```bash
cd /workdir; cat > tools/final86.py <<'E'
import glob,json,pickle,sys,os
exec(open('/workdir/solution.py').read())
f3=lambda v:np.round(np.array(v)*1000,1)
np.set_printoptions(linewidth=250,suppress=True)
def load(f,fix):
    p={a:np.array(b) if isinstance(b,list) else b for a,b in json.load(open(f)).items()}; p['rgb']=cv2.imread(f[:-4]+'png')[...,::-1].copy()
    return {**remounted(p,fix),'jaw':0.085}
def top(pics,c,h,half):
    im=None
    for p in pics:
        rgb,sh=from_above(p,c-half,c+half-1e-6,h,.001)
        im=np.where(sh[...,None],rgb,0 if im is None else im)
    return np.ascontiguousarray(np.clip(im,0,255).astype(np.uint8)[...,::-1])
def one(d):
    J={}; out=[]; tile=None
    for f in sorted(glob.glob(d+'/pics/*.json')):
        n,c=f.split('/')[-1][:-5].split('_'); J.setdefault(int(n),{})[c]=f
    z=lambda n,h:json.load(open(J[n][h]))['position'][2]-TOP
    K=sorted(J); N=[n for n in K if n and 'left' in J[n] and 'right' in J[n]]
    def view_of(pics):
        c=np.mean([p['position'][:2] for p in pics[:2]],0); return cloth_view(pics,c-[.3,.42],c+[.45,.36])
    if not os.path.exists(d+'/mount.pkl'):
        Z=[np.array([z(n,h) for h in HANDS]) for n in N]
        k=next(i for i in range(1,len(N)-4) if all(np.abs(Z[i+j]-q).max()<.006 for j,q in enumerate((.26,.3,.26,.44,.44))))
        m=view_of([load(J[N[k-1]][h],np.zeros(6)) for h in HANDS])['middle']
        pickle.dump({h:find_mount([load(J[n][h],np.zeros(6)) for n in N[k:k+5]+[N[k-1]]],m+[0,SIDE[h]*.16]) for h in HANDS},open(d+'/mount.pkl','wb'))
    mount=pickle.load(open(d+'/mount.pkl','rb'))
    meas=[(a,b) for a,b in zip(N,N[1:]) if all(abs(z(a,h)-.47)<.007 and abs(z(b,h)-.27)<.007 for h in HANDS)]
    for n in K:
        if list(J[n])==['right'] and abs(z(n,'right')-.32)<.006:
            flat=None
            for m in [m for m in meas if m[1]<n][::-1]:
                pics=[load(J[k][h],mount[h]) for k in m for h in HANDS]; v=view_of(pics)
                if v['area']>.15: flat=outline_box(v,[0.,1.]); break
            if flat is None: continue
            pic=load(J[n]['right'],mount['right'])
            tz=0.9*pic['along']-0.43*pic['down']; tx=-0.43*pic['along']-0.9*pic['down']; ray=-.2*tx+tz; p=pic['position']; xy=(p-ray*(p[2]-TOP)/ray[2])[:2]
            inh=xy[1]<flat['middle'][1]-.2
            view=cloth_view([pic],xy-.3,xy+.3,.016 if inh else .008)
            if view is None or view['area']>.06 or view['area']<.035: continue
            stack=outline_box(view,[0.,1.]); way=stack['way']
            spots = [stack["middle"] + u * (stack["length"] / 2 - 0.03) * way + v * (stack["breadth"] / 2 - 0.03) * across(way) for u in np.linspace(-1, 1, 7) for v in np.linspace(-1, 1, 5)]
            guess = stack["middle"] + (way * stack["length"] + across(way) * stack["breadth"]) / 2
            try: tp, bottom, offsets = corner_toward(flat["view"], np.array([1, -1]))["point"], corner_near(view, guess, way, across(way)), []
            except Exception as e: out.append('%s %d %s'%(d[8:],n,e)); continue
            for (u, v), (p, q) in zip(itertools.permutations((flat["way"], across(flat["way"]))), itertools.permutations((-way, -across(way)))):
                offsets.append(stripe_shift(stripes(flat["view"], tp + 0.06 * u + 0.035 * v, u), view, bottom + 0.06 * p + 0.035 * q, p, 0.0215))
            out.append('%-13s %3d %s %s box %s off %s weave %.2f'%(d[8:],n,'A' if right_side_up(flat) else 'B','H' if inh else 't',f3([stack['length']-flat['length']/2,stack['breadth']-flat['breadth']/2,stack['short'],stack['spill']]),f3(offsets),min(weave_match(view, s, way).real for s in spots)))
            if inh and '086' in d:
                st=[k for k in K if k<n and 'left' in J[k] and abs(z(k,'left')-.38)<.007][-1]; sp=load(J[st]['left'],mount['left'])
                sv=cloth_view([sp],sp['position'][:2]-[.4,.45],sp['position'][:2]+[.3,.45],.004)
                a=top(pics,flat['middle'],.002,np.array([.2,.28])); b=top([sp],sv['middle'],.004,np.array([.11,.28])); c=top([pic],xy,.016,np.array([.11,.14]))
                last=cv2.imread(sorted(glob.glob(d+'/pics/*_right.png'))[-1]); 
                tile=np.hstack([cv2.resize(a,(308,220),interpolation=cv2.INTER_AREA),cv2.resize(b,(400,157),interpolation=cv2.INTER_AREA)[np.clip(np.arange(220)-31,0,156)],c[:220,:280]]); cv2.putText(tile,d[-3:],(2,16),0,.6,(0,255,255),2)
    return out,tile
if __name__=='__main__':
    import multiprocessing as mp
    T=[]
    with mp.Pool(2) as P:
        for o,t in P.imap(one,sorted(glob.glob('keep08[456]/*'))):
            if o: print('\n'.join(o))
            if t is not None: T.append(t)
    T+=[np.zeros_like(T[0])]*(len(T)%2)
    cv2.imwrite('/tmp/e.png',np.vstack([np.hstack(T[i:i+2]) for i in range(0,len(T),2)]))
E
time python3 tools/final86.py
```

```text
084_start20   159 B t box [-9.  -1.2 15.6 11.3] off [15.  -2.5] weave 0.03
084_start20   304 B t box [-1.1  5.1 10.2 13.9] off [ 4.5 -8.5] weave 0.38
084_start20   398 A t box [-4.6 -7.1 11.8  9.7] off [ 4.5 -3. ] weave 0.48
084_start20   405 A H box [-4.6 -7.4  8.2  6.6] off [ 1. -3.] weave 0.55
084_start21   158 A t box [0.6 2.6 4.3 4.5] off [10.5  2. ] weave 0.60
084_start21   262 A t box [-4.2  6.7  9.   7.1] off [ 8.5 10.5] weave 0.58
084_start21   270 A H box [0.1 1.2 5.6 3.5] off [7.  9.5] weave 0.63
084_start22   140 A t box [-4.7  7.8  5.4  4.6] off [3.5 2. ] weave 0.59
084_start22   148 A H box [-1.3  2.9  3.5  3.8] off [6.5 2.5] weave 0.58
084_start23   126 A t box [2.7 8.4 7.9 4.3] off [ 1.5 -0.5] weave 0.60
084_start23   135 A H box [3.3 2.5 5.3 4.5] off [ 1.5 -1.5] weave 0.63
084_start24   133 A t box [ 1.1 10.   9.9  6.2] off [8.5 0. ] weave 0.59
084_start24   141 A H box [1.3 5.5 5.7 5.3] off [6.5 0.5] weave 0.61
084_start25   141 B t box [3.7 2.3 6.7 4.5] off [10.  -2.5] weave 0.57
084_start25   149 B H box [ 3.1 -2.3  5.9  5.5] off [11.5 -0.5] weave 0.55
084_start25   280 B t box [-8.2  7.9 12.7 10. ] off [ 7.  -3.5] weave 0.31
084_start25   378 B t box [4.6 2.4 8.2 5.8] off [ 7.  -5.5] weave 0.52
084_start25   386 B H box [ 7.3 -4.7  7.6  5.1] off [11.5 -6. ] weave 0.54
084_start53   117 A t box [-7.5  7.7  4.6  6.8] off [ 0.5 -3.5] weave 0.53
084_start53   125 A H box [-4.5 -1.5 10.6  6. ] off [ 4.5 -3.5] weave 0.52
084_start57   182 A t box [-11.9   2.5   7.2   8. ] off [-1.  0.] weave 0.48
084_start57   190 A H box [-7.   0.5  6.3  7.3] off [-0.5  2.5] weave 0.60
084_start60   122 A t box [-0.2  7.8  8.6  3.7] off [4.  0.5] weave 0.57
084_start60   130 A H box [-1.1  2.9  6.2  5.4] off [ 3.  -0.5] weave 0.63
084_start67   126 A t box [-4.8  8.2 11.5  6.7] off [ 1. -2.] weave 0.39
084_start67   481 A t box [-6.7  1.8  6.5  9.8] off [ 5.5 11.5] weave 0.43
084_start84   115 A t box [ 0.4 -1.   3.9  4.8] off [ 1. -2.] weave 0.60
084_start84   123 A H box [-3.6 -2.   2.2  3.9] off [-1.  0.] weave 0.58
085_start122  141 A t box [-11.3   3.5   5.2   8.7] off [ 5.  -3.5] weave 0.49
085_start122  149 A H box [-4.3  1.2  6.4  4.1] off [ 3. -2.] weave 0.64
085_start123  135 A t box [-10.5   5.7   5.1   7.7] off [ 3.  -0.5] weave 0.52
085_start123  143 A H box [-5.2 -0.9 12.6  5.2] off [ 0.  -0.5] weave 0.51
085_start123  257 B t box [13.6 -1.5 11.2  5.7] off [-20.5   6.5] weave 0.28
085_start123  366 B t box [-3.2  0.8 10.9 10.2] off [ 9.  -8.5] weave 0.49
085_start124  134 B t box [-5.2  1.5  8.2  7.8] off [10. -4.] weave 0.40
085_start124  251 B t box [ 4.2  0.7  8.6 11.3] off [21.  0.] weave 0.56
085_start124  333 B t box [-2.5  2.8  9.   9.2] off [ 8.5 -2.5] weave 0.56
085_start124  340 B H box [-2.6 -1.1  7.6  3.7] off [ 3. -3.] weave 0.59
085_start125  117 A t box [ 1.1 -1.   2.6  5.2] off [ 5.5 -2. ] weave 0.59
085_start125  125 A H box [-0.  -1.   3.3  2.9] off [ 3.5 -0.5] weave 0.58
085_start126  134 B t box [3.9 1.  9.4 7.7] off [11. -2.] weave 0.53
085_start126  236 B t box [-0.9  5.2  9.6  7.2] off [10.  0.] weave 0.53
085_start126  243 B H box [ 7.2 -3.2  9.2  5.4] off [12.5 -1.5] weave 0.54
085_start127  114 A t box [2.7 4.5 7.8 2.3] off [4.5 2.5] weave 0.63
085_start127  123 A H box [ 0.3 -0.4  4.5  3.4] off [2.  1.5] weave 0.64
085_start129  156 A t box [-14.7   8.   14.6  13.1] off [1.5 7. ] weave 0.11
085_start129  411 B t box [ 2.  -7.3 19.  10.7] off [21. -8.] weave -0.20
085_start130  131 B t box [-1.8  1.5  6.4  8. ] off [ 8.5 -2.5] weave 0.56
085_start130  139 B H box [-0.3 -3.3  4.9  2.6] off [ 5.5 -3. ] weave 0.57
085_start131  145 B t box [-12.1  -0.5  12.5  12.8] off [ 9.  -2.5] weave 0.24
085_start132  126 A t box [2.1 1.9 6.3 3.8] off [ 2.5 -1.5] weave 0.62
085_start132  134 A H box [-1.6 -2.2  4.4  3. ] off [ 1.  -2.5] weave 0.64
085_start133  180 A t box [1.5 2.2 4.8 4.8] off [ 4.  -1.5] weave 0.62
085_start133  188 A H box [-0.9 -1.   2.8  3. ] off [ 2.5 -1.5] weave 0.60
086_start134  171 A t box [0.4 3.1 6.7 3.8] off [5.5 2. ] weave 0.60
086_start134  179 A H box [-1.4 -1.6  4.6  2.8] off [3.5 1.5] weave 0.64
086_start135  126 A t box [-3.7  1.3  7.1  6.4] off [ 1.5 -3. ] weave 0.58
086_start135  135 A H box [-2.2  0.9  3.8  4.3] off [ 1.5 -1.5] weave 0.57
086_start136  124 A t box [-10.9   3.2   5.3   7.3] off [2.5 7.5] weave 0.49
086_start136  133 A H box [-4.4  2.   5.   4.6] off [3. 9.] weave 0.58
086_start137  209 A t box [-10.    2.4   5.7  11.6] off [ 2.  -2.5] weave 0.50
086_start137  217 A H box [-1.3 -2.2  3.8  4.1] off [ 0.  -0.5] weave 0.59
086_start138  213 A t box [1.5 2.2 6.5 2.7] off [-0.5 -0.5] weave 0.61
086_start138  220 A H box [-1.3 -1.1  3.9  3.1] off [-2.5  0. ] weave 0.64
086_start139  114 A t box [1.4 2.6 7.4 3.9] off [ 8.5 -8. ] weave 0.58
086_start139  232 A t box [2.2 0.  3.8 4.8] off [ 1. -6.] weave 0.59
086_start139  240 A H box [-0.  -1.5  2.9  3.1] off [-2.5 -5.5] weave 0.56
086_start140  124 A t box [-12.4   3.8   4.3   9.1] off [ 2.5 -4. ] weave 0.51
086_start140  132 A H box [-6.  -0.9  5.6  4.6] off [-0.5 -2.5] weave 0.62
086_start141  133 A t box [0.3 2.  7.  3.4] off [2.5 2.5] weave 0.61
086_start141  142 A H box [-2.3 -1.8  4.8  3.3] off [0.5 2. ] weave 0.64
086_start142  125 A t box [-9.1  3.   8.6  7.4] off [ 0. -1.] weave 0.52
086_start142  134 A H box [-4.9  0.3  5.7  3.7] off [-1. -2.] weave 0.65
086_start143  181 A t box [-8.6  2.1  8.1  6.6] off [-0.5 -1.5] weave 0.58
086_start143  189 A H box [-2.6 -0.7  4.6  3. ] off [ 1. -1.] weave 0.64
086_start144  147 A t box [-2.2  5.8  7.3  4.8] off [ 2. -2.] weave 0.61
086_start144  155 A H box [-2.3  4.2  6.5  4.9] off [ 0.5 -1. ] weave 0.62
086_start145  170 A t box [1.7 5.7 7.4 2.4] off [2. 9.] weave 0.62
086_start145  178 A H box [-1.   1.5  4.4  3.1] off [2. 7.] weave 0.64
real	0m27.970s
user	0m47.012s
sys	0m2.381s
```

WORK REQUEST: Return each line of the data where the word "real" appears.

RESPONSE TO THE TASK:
            out.append('%-13s %3d %s %s box %s off %s weave %.2f'%(d[8:],n,'A' if right_side_up(flat) else 'B','H' if inh else 't',f3([stack['length']-flat['length']/2,stack['breadth']-flat['breadth']/2,stack['short'],stack['spill']]),f3(offsets),min(weave_match(view, s, way).real for s in spots)))
real	0m27.970s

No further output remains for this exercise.